La vie & l’œuvre, la vie de l’œuvre
3On pourra d’abord être sensible à la multiplicité des angles d’approche dans l’étude des rapports entre la vie et l’œuvre, croisant des questionnements éthiques, politiques, historiques et religieux avec l’analyse littéraire, jusqu’à définir les contours d’une « vie lyrique » entendue comme brouillage et estompage des frontières entre l’écriture poétique et l’engagement (en tous les sens du terme) de l’individu dans le monde, ou entre le chant et l’action. Alain Vaillant, se concentrant sur la réception de l’œuvre de Lamartine au xixe siècle, montre ainsi que si elle suit une trajectoire allant de la gloire à une forme d’« abstention » (p. 53), voire d’« indifférence tacite » (p. 51), c’est à cause des faiblesses de l’idéalisme lamartinien : tendance au narcissisme, rabattement de la poésie sur l’éloquence et inconsistance abstraite de l’utopie sous-jacente. Le rapport entre poésie et politique chez Lamartine est également confronté par Dominique Dupart à ses condamnations explicites par Proudhon puis, dans le sillage de 1848, chez Marx et Engels, quand apparaît clairement l’échec du poète homme d’État, mais aussi de « la langue sous-lyrique en prose qui a œuvré pour l’avènement de la IIe République » (p. 78).

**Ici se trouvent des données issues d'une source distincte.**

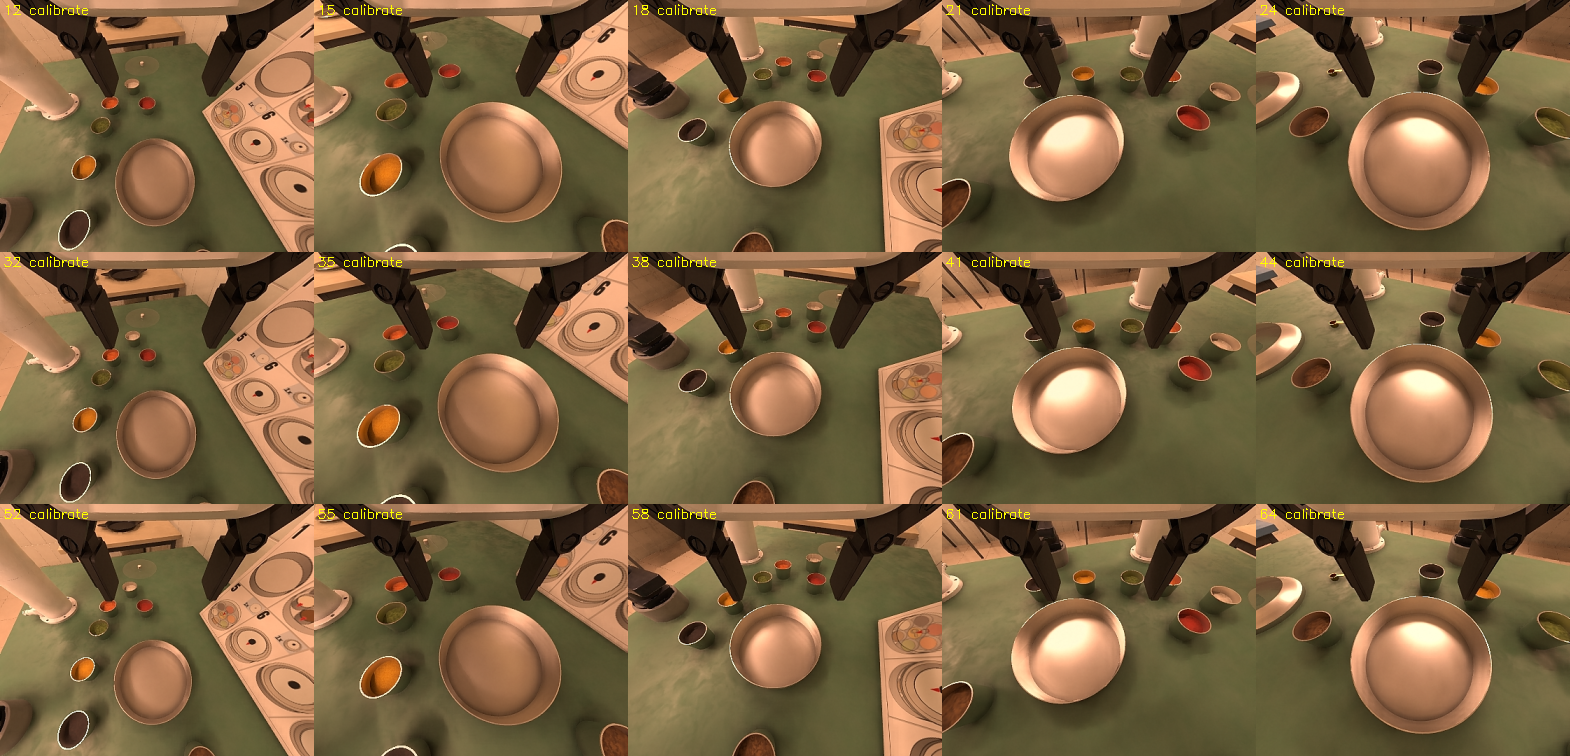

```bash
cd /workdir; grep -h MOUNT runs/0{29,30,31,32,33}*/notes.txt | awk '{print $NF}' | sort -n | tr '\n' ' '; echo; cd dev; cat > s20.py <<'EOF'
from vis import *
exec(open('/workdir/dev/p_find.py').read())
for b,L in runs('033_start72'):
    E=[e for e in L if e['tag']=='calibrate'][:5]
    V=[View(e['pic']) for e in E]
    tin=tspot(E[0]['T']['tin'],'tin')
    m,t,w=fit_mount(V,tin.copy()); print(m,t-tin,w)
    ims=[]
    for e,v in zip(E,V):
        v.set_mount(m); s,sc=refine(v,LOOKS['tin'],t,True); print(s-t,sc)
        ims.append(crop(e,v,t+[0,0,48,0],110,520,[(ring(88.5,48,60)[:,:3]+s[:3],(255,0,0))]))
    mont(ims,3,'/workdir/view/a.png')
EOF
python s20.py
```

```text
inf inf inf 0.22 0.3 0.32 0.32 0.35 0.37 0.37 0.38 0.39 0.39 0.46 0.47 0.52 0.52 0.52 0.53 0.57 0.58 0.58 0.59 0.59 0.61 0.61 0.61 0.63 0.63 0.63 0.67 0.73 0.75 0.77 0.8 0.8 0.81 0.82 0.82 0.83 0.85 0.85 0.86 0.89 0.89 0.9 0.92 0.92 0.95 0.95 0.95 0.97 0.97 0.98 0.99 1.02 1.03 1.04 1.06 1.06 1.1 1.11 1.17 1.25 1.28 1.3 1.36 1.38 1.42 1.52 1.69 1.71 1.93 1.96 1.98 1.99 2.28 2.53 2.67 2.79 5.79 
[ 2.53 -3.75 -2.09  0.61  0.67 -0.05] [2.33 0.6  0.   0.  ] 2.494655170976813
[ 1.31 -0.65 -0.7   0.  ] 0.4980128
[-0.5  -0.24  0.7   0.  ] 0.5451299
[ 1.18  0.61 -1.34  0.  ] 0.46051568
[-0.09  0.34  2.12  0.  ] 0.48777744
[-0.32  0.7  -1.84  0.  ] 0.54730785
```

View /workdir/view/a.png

Sarga Moussa, quant à lui, met l’accent sur le combat abolitionniste de Lamartine, en s’appuyant notamment sur la lecture attentive d’un passage du Voyage en Orient où le poète décrit une scène de marché aux esclaves ; si cette étude s’éloigne des Méditations, c’est peut-être pour mieux souligner, en fait, comment le lyrisme personnel s’ancre dans une éthique qui cherche à éclairer ce qui fonde l’humanité de chaque sujet et l’importance du lien empathique dans une perspective démocratique. L’œuvre poétique est ainsi, à travers plusieurs contributions, pleinement resituée dans une pensée politique et éthique que Lamartine n’a pas souhaité séparer de l’écriture lyrique.

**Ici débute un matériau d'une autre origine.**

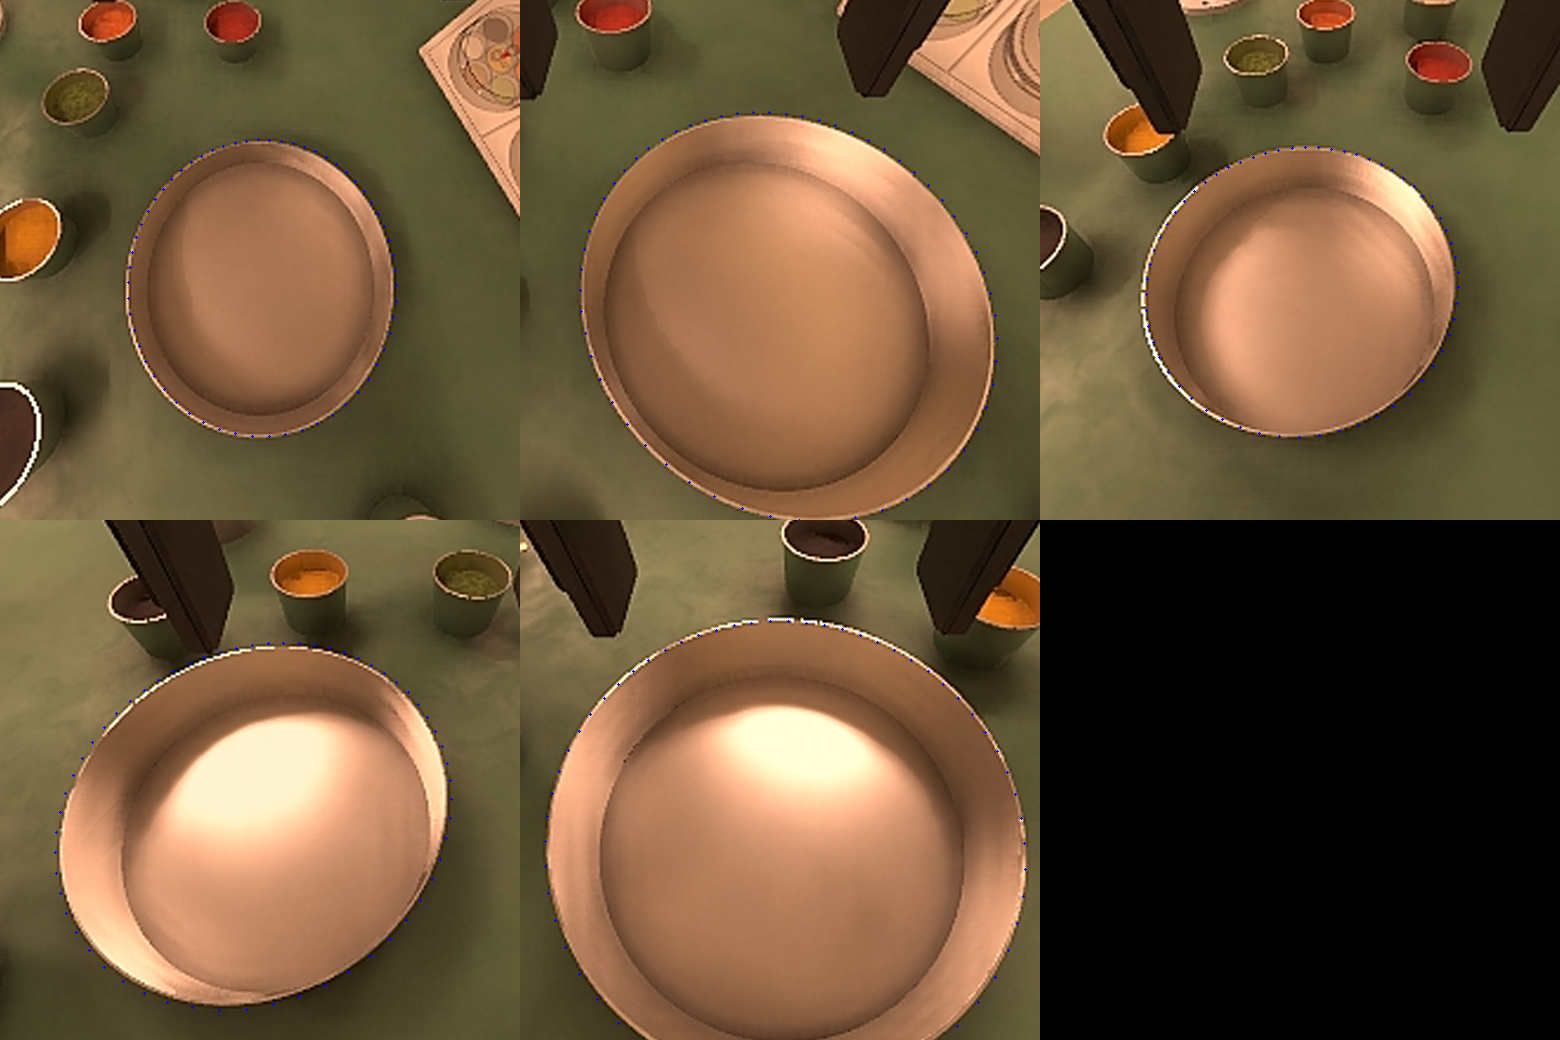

4Mais l’intérêt du volume est également de souligner l’absence de tout système dans l’œuvre vivante, mouvante, de Lamartine, non seulement du point de vue politique, mais également dans une perspective religieuse, qu’explorent en particulier Claude Mauron, dans une utile mise au point sur le motif de l’ange, déployé dans ses diverses significations et valeurs (p. 107‑120), et Esther Pinon dans un article (lumineux, si l’on nous pardonne cette facilité) consacré aux « Lueurs du doute dans les Méditations poétiques » (p. 91‑106). Les images du crépuscule et l’esthétique du clair-obscur reflètent et expriment une pensée religieuse incertaine, qui préfère au rayonnement éblouissant de la foi, affronté parfois — on le sait — aux abîmes ténébreux du désespoir, les lueurs voilées et les pénombres, dont le pouvoir est de dire « Moins qu’une croyance, […] une espérance » (p. 105). Les hésitations et les flottements de la pensée religieuse de Lamartine laissent parfaitement voir combien le recueil s’est constitué par sédimentation d’oscillations idéologiques et d’expériences affectives diverses, à la manière d’un feuilleté indécidable de moments vécus et de pages écrites. Parmi ces délicates alluvions se distinguent aussi, d’un éclat obscur, les poèmes inspirés par les deuils, formant ce que Pierre Loubier appelle un « vertige de superpositions et de syncrétismes qu’on pourrait dire nervaliens » (p. 132), dans un article intitulé « Lamartine et la jeune morte (histoire d’un méditation infinie) » (p. 125-139) sur lequel nous reviendrons.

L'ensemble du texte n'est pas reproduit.